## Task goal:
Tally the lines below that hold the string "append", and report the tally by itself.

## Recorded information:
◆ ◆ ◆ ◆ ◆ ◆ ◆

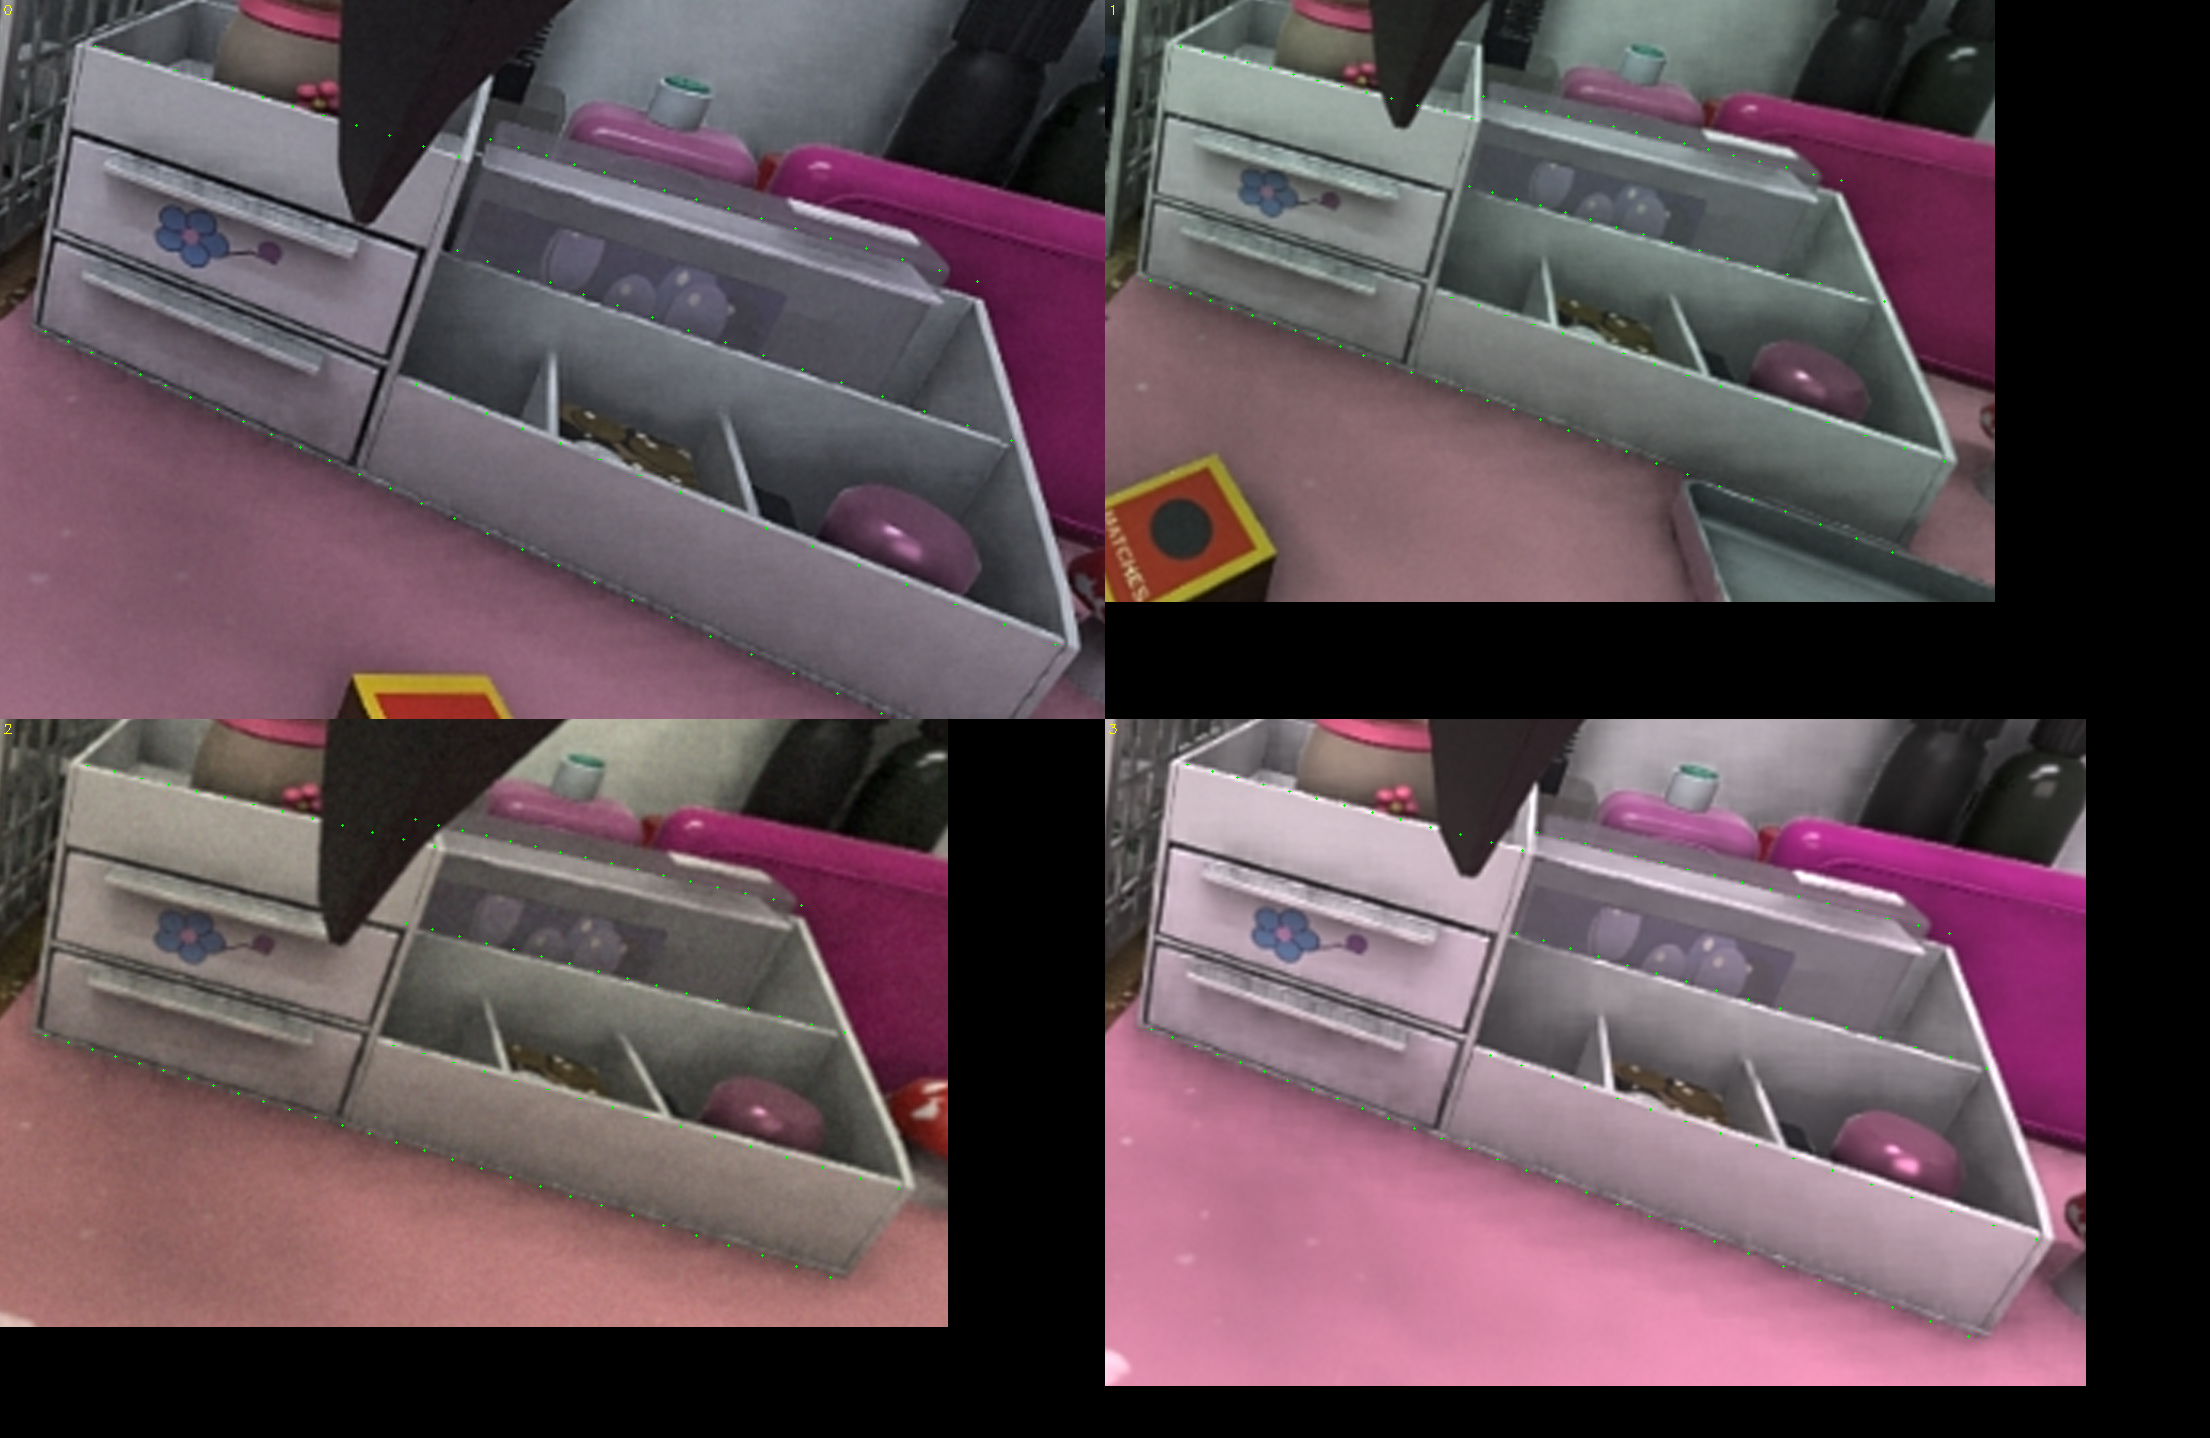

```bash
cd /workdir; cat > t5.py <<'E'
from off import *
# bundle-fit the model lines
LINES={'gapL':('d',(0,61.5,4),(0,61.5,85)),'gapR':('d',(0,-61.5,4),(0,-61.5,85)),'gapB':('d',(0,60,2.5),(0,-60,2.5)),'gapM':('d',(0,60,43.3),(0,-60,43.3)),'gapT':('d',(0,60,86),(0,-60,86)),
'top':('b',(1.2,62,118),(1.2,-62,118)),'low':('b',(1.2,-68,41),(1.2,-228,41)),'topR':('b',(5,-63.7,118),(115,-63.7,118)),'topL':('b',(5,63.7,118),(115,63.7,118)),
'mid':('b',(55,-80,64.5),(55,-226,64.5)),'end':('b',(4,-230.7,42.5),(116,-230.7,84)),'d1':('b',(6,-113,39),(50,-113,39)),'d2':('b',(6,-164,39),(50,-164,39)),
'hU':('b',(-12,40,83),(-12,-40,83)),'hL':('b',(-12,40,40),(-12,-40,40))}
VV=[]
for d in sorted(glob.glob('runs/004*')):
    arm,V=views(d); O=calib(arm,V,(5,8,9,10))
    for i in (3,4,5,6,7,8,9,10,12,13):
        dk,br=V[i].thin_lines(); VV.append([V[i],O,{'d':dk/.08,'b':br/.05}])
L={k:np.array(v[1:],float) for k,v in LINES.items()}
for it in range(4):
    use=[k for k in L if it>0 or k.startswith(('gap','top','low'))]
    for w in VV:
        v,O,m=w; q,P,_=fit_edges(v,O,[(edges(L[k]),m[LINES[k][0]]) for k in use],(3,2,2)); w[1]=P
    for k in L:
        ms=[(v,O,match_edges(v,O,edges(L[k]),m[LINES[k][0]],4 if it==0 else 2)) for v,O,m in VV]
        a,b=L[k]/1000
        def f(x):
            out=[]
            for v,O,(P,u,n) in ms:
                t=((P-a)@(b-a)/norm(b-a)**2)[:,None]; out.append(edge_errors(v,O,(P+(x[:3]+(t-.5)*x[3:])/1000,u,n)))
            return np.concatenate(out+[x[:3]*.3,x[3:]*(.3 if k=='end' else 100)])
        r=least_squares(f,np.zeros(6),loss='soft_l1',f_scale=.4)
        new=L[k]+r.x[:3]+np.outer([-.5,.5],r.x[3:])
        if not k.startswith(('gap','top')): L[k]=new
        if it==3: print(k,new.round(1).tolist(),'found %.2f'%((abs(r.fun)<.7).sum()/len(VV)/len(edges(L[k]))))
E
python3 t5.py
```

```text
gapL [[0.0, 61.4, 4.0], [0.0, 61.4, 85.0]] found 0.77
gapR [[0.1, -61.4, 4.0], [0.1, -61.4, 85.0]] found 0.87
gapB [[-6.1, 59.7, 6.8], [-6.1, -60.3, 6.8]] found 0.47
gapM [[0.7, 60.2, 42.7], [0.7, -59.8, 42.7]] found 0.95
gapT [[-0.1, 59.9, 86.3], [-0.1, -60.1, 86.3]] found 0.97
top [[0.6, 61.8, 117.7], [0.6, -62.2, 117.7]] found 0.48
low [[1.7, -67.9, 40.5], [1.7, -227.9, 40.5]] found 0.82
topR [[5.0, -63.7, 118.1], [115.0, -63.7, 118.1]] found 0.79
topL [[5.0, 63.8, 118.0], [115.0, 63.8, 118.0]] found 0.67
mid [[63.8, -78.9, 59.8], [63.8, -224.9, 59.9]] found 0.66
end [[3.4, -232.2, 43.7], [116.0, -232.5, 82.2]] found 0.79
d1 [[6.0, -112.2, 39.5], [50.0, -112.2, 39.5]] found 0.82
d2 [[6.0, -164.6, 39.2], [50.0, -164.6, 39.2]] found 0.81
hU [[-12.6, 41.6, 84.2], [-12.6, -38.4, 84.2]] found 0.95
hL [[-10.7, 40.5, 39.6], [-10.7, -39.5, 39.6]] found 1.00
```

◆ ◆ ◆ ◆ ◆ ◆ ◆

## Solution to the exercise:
2